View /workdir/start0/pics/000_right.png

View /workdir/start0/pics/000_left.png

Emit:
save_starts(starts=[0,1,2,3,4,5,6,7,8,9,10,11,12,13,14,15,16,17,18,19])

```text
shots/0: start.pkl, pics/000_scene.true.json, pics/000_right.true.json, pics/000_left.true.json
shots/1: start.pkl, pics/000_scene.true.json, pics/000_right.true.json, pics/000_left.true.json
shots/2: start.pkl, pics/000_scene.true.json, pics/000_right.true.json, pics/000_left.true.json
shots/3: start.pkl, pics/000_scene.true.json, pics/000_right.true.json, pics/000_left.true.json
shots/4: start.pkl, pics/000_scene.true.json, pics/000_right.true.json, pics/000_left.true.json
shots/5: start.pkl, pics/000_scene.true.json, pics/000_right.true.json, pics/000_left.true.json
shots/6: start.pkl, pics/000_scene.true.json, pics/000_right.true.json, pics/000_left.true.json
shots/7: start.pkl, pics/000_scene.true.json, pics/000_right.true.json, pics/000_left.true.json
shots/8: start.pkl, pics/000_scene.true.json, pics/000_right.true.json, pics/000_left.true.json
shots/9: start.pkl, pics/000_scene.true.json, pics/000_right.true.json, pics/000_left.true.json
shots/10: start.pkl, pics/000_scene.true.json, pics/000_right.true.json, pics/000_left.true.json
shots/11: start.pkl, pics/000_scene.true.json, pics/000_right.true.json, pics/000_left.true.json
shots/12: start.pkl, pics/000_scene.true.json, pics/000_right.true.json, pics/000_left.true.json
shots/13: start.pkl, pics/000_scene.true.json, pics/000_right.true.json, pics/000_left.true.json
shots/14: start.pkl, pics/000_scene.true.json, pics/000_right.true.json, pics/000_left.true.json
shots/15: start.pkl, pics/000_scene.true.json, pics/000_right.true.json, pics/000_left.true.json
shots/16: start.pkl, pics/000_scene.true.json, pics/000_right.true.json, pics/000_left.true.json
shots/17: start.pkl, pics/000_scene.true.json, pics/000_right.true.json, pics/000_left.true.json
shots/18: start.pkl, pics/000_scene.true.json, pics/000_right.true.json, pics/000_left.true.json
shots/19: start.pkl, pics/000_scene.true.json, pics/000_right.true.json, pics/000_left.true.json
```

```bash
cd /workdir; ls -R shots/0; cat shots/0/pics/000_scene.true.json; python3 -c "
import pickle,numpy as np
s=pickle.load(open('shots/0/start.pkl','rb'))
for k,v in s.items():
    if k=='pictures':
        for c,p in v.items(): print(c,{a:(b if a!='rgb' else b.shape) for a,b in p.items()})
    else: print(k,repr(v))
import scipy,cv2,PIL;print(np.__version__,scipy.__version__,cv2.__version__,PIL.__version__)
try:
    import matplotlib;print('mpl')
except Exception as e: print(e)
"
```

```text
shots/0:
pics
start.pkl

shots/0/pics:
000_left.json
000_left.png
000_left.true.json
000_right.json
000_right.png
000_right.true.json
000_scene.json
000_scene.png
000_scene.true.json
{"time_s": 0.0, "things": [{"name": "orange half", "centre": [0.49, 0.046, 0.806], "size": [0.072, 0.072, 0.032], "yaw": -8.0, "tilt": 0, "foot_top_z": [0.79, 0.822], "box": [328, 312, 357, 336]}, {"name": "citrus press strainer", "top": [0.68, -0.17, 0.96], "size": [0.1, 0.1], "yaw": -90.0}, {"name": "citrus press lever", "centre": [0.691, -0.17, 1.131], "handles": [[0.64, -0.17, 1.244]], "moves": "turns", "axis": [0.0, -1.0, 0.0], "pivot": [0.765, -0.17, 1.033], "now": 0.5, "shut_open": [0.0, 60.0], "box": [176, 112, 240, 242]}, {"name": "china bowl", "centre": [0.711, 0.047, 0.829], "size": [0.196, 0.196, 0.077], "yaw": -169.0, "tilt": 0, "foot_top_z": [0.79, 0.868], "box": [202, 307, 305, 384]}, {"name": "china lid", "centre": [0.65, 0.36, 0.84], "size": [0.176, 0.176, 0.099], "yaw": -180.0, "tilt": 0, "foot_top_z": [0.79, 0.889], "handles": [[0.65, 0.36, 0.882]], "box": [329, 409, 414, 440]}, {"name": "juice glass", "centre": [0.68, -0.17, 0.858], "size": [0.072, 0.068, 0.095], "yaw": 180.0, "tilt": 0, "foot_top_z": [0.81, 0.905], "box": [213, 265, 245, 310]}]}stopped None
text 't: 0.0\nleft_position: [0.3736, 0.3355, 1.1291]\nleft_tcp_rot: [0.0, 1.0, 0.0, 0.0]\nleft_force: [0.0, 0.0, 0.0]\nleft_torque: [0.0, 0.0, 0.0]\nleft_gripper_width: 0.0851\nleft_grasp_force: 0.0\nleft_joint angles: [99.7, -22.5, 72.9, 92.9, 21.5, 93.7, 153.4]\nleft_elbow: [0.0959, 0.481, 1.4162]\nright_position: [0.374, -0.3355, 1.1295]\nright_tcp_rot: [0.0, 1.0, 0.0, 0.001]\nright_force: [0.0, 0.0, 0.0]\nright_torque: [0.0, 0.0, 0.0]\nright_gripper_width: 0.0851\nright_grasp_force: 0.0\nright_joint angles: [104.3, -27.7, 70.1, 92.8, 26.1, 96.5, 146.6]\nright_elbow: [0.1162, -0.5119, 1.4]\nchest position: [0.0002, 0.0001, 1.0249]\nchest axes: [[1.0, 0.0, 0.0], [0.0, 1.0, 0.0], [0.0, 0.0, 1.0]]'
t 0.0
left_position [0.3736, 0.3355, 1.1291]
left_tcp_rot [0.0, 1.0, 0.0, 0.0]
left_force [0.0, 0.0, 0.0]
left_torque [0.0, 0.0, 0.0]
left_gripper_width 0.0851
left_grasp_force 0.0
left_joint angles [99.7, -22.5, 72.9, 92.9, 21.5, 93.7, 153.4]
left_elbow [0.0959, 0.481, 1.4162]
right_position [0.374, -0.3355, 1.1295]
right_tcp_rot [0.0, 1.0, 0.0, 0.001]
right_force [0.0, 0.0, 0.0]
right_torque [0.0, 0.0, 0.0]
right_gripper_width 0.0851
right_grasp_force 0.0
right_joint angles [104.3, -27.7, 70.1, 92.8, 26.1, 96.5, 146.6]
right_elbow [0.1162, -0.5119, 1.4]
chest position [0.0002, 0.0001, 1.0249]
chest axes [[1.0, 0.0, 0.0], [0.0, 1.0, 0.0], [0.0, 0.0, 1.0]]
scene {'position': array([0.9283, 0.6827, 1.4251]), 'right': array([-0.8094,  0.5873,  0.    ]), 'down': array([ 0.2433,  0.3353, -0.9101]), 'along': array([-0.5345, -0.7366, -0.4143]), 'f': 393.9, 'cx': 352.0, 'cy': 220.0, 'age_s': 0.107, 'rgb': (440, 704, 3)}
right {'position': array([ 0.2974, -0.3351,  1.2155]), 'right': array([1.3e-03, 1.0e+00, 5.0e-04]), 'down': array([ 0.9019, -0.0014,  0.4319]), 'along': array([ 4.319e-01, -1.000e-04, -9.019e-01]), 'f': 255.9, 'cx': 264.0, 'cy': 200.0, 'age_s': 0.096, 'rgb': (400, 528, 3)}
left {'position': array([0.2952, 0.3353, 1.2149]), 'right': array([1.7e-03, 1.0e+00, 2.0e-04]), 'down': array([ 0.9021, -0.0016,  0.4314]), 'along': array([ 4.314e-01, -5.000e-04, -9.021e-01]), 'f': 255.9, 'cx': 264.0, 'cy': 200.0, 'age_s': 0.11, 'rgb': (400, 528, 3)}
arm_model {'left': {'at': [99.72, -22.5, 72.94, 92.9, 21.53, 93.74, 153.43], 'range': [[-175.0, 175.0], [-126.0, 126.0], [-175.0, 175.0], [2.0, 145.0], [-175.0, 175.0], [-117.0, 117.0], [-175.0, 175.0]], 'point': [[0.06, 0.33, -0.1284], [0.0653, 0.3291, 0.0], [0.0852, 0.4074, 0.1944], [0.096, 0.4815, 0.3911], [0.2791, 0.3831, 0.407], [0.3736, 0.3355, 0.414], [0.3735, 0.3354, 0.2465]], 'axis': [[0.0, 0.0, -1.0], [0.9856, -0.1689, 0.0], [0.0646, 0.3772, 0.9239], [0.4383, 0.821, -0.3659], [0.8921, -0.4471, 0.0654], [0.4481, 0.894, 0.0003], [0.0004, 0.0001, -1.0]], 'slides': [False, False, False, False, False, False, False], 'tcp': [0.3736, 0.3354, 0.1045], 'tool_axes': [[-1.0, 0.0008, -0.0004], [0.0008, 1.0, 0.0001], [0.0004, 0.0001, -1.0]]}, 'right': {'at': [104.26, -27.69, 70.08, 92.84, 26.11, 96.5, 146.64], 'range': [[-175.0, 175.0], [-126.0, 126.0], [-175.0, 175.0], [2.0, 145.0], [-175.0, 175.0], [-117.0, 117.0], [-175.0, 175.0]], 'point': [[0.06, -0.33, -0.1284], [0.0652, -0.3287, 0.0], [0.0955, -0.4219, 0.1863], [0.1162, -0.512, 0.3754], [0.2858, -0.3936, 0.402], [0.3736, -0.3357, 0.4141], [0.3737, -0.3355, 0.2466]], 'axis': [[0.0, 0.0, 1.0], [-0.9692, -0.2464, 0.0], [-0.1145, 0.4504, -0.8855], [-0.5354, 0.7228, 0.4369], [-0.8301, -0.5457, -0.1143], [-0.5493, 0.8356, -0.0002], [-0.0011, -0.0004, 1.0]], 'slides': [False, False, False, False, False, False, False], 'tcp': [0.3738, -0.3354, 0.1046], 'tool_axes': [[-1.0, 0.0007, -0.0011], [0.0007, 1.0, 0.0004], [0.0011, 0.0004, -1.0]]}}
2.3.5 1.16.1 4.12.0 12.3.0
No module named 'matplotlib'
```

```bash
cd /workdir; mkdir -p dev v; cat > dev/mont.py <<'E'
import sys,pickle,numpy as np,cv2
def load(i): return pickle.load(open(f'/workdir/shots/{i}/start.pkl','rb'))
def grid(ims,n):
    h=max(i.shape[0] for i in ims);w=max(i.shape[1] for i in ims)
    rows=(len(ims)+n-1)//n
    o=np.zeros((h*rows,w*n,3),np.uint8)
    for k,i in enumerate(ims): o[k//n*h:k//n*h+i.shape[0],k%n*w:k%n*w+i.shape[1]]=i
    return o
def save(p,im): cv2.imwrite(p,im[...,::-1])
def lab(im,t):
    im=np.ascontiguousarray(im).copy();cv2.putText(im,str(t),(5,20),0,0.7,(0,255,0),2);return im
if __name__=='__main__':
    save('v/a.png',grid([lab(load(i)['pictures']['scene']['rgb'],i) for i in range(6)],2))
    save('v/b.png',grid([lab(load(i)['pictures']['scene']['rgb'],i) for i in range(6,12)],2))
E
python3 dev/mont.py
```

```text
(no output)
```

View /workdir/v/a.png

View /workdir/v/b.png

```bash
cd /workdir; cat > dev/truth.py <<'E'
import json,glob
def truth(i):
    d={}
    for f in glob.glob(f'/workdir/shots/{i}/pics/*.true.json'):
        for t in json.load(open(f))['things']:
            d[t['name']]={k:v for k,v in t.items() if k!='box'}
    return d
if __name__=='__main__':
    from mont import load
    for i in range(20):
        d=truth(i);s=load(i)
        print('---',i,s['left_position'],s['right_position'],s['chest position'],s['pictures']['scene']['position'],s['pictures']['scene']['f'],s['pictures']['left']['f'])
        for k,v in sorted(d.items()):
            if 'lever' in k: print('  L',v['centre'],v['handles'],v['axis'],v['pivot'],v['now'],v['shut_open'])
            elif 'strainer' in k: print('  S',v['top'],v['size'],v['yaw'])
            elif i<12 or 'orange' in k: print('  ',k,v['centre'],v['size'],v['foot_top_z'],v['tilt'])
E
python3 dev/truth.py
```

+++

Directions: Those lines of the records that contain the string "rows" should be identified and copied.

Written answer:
    rows=(len(ims)+n-1)//n
    o=np.zeros((h*rows,w*n,3),np.uint8)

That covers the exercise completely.